Examples 1 to 6 Main resin / curing agent / surface smoothness control resin were mixed at a solid content ratio in a composition as shown in Table 1, and ethylene glycol monohexyl ether was added at 2 wt% based on the solid content. After adding and neutralizing with glacial acetic acid to a neutralization ratio of 42.5%, it was slowly diluted with ion-exchanged water. This is solid content 3
Methyl isobutyl ketone was removed under reduced pressure so that the concentration became 6.0%. The obtained main elm john, the pigment dispersion paste, and the ion-exchanged water were added in the number of parts by weight shown in Table 1 to prepare a cationic electrodeposition coating composition having a solid content of 20.0%. The prepared coating material was electrodeposited on a zinc phosphate-treated cold-rolled steel sheet to a dry film thickness of 8 μm, and baked at 160 ° C. for 10 minutes. After that, various coating film evaluations were performed. The obtained results are shown in Table 1.

Comparative Examples 1 to 3 Coating materials were prepared in the same manner as in Examples 1 to 6 with the compounding ingredients shown in Table 1, and electrodeposition baking was performed to evaluate the coating films. The obtained results are shown in Table 1.

[0038]

[Table 1]

As can be seen from Table 1, when Comparative Example 1 and Example 4 are compared, the main resins, PVC and PWC are the same, but Example 4 uses slow-acting slow curing agent II. Ra is 0.4 μm or less. Comparing Comparative Example 2 with Example 3, Ra is 0.4 μm or less in Example 3 because the blending amount of the pigment paste I is small and therefore PVC and PWC are small.
In Examples 1 and 2, the compounding amount of the pigment paste was smaller than in Comparative Example 3, and PVC and PWC were small, so that Ra was 0.4 μm or less.

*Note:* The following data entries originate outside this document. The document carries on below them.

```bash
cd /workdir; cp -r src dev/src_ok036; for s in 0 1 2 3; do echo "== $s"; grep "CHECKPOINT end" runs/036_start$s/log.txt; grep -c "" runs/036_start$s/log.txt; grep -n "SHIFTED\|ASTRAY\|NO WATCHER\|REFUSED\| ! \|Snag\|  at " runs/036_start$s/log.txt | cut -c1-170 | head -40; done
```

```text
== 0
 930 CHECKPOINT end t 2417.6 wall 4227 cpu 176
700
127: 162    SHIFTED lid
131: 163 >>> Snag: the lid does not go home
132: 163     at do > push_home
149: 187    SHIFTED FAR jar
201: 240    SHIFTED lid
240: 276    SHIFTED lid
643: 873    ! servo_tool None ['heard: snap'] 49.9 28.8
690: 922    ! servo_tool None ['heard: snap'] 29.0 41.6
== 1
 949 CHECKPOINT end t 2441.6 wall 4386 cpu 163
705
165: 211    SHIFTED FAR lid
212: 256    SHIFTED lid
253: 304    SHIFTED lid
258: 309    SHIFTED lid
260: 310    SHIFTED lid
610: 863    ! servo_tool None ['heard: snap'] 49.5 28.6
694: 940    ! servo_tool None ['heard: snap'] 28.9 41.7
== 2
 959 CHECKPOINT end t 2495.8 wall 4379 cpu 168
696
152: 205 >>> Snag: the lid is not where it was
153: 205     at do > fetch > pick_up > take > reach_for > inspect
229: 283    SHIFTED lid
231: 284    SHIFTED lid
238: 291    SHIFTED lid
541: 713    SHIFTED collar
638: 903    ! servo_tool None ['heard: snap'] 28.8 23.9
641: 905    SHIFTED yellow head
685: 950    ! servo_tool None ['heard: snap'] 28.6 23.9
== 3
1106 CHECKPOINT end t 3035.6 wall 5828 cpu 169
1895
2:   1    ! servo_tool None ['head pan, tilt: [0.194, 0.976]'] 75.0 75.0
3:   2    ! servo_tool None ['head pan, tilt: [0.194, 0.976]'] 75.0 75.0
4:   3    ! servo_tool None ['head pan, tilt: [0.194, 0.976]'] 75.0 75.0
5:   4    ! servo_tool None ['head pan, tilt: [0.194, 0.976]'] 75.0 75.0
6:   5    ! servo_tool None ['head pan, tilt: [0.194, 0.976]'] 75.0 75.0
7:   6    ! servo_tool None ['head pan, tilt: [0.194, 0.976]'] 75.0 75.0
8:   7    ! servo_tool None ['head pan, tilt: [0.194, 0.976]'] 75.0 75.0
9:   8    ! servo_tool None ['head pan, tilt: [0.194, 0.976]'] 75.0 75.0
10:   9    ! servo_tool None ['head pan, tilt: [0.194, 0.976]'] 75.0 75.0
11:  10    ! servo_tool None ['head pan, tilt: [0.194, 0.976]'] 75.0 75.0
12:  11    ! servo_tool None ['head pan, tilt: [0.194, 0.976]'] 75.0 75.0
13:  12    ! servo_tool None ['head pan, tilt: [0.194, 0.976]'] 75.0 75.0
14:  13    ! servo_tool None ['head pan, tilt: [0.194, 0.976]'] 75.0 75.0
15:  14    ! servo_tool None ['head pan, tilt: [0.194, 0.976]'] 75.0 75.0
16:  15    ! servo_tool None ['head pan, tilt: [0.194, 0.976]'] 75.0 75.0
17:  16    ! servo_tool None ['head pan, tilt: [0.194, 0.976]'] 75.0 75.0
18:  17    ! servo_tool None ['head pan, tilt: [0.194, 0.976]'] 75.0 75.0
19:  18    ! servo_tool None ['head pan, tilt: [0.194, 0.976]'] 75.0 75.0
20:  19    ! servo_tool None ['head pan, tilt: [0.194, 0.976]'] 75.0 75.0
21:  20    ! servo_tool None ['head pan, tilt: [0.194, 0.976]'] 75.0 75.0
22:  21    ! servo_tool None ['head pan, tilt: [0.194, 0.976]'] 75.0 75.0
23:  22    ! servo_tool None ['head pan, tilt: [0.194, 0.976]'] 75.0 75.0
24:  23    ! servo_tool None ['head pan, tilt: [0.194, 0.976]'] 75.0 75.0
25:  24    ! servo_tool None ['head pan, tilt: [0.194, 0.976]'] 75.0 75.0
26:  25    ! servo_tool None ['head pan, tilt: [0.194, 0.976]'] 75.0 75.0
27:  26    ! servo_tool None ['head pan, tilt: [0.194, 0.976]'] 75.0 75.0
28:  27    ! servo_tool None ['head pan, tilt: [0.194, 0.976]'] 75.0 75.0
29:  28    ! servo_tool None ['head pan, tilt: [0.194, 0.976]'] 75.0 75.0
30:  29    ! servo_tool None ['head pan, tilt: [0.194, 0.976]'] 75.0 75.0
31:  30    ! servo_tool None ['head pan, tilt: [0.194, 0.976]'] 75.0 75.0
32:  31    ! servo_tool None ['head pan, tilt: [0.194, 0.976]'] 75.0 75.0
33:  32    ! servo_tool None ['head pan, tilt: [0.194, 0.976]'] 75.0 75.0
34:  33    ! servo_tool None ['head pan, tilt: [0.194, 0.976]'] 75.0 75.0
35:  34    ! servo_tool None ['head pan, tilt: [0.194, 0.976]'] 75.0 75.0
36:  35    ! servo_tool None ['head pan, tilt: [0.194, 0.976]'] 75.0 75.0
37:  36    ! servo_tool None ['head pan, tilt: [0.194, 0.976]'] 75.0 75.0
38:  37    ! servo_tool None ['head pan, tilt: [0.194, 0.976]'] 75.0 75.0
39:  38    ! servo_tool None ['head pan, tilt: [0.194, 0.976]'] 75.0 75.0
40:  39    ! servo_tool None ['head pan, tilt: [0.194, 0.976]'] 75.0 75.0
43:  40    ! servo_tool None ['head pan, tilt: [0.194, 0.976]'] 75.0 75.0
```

Evaluation method 1) Corrosion resistance A cross-cut flaw was added to the electrodeposition coating film with a knife so as to reach the base material, and a salt spray test (3% saline solution, 35 ° C x 800) was performed.
hr), and the maximum peeling width from the cut portion was measured with an adhesive tape. ○: <3 mm △: 3 to 6 mm ×:> 6 mm 2) Gas pinholes Number of pinholes per 50 cm ² of cured coating film when electrodeposited at 260 V ○: No pinholes △: Less than 10 ×: 10 3) Covering power Techno Cosmos 1993, V issued by Nippon Paint Co., Ltd.
ol. The measurement was carried out using a 4-box throwing power measuring device described on pages 3,44-51. JP-A-7-286297
reference. Unit μm

Claims (7)

[Claims] 1. A highly corrosion-resistant coated product obtained by coating a metal material with an electrodeposition coating film having a film thickness of 5 to 12 μm and a center line average surface roughness Ra of 0.4 μm or less. 2. The coated article according to claim 1, wherein the electrodeposition coating film is a cationic electrodeposition coating film. 3. The pigment weight concentration PWC in the coating film is 1 to 25%.
The coating of claim 2 which is 4. The pigment volume concentration PVC in the coating film is 0.2 to 1.
The coating of claim 2 which is 5%. 5. The coating composition according to claim 2, wherein the cationic electrodeposition coating composition for forming a coating film contains a coating film flowability improving component. 6. The coating according to claim 2, wherein the curing agent of the cationic electrodeposition coating composition forming the coating film is a slow-acting curing agent. 7. A coating film having a film thickness of 5 to 12 μm and a center line average surface roughness Ra of 0.4 μm or less, which is formed by an electrodeposition coating method on an object to be protected. Anticorrosion method for metal coated objects.